Alors qu’un comité d’experts américains vient de donner un avis favorable à une autorisation de mise sur le marché du Truvada, combinaison de deux antirétroviraux, pour un usage préventif, le Conseil national du sida (CNS) publie des recommandations sur une éventuelle stratégie PrEP dans le contexte français. « Le CNS a souhaité rendre public cet avis aujourd’hui, au moment où l’Agence américaine des médicaments (Food and Drug Administration ou FDA) s’apprête, suite aux recommandations d’un comité d’experts rendues publiques le 10 mai 2012 à délivrer une première autorisation de mise sur le marché pour l’usage préventif d’un traitement antirétroviral (Truvada produit par Gilead Sciences) ».

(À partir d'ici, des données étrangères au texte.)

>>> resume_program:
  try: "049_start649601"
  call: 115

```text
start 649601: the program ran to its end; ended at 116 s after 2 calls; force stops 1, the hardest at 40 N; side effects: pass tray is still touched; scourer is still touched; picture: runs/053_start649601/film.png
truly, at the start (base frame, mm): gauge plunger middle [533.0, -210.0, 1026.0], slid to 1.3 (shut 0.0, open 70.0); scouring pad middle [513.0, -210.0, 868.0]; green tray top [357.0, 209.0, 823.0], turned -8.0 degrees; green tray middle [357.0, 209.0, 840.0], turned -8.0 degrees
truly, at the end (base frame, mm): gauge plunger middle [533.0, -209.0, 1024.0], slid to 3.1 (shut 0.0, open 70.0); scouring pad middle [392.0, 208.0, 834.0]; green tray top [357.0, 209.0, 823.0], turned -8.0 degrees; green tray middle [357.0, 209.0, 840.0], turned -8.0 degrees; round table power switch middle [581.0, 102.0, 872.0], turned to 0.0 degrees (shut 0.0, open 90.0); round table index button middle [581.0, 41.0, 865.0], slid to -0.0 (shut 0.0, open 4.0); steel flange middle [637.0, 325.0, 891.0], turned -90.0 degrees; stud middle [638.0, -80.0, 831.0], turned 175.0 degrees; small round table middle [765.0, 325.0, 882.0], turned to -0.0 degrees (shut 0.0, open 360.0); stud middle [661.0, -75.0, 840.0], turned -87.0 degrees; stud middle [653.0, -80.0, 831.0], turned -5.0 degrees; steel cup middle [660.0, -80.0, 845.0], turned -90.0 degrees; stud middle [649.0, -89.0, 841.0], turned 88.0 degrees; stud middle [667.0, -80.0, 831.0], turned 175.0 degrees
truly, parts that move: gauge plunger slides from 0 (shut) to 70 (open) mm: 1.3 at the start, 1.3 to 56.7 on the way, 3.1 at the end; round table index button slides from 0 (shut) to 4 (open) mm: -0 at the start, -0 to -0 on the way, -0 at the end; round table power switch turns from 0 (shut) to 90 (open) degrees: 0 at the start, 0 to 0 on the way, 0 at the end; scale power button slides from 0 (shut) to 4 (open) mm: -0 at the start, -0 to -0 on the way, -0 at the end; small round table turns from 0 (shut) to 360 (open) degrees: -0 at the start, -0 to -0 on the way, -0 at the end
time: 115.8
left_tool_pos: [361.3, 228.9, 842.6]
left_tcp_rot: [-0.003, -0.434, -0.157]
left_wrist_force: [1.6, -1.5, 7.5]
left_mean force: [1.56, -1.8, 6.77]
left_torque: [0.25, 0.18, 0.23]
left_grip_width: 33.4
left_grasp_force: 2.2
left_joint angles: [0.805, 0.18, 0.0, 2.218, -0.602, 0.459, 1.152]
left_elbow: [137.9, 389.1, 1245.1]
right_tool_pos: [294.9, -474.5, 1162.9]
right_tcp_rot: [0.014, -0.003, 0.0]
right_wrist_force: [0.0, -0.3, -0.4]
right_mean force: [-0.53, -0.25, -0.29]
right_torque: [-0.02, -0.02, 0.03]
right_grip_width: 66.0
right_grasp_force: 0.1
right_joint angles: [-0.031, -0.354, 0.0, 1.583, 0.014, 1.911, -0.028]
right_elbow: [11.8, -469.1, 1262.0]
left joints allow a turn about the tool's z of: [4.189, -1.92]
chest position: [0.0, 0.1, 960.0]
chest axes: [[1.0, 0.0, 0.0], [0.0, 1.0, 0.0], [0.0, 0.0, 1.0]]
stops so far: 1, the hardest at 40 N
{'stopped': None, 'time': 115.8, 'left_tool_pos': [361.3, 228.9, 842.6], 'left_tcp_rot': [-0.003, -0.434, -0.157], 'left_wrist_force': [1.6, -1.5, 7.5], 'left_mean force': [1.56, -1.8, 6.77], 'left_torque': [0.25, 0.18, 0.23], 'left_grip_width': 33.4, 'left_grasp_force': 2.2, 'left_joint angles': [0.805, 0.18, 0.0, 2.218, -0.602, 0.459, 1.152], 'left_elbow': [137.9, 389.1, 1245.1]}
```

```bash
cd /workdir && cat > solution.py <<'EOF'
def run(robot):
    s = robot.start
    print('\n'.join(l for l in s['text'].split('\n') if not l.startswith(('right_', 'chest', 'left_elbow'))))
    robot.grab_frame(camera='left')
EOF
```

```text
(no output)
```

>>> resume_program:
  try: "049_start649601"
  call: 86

L’avis était attendu depuis la saisine par la direction générale de la santé en mars 2011 sur l’intérêt de promouvoir la stratégie PrEP, nouvel outil dans la prévention de l’infection à VIH, objet de nombreuses recherches scientifiques mais qui suscitent aussi des controverses.
Une impérieuse nécessité
Le CNS, dans son avis, dresse un état des lieux des connaissances et débats sur le sujet et formule des recommandations. Tout comme les experts américains (voir encadré), le CNS souligne le fort consensus qui existe aujourd’hui autour de « l’impérieuse nécessité, trente ans après l’identification des premiers cas de sida, de réduire drastiquement le nombre de nouvelles contaminations » pour stabiliser puis faire régresser une pandémie « dont l’expansion, au Nord comme au Sud, n’a pas pu être contenue par les efforts de prévention menés jusqu’à présent ». Un tel enjeu justifie « qu’aucune piste nouvelle ne soit négligée », insiste le conseil.
Toutefois si les experts américains se sont prononcés par 19 voix contre 3 en faveur du traitement préventif chez hommes homosexuels séronégatifs, par 19 voix contre 2 et une abstention, pour les couples hétérosexuels dont l’un des partenaires est séropositif et par 12 voix contre 8 et 2 abstentions, pour les « autres individus risquant d’être infectés en raison de leurs activités sexuelles », le CNS se montre plus prudent et souhaite, sous réserve des résultats de recherche en cours en Europe, que l’usage de la PrEP soit encadré. En France, l’essai IPERGAY de stratégie PrEP orale à la demande lancé en janvier 2012 ne produira de résultats que dans quelques années.
Dans ses recommandations, le CNS indique que l’offre de PrEP devra s’inscrire dans une approche globale articulant prévention, dépistage et traitement, afin d’intégrer l’outil PrEP dans la palette des moyens de prévention. Cala nécessitera de reconstruire le discours de prévention en fonction des situations et des publics concernés. Selon le conseil, la stratégie PrEP est un outil complémentaire des moyens classiques de prévention utilisée dans une stratégie de prévention combinée.
Le CNS souhaite par ailleurs que l’antirétroviral utilisé dans une stratégie PrEP soit « matérialisé par une présentation du médicament sous un nom commercial distinct et accompagné d’une notice spécifique à son indication préventive ». Pour le conseil, « un packaging incluant des préservatifs apparaît souhaitable ».
Prévention médicalisée
La PrEP n’est pas « un outil de prévention universel à destination de la population générale », souligne le CNS. Son intérêt concerne les personnes les plus fortement exposées au risque d’infection par le VIH « en raison de leur appartenance à un groupe de population particulièrement touché par l’épidémie et/ou de pratiques sexuelles à risque ».
Elle exige par ailleurs une prescription médicale initiale, puis lors des renouvellements, ainsi qu’un suivi médical rapproché. « La PreP est un outil exigeant et contraignant pour l’utilisateur, qui suppose des contacts répétés avec le dispositif de prévention et de soins », poursuit le CNS.
Elle nécessite donc un fort investissement dans la prévention. Pour donner aux utilisateurs les moyens de faire une utilisation maîtrisée et raisonnée de l’outil, « l’offre de PrEP doit impérativement s’organiser dans un cadre garantissant une approche globale de prévention et un accompagnement adapté », insiste le CNS qui souhaite le développement de structures de type « centre de santé sexuelle ».
La mise en place d’une telle stratégie devra aussi s’accompagner d’une évaluation de son impact à la fois sur le plan médical et sanitaire (pharmacovigilance, surveillance virologique et épidémiologique) et sur le plan comportemental et social.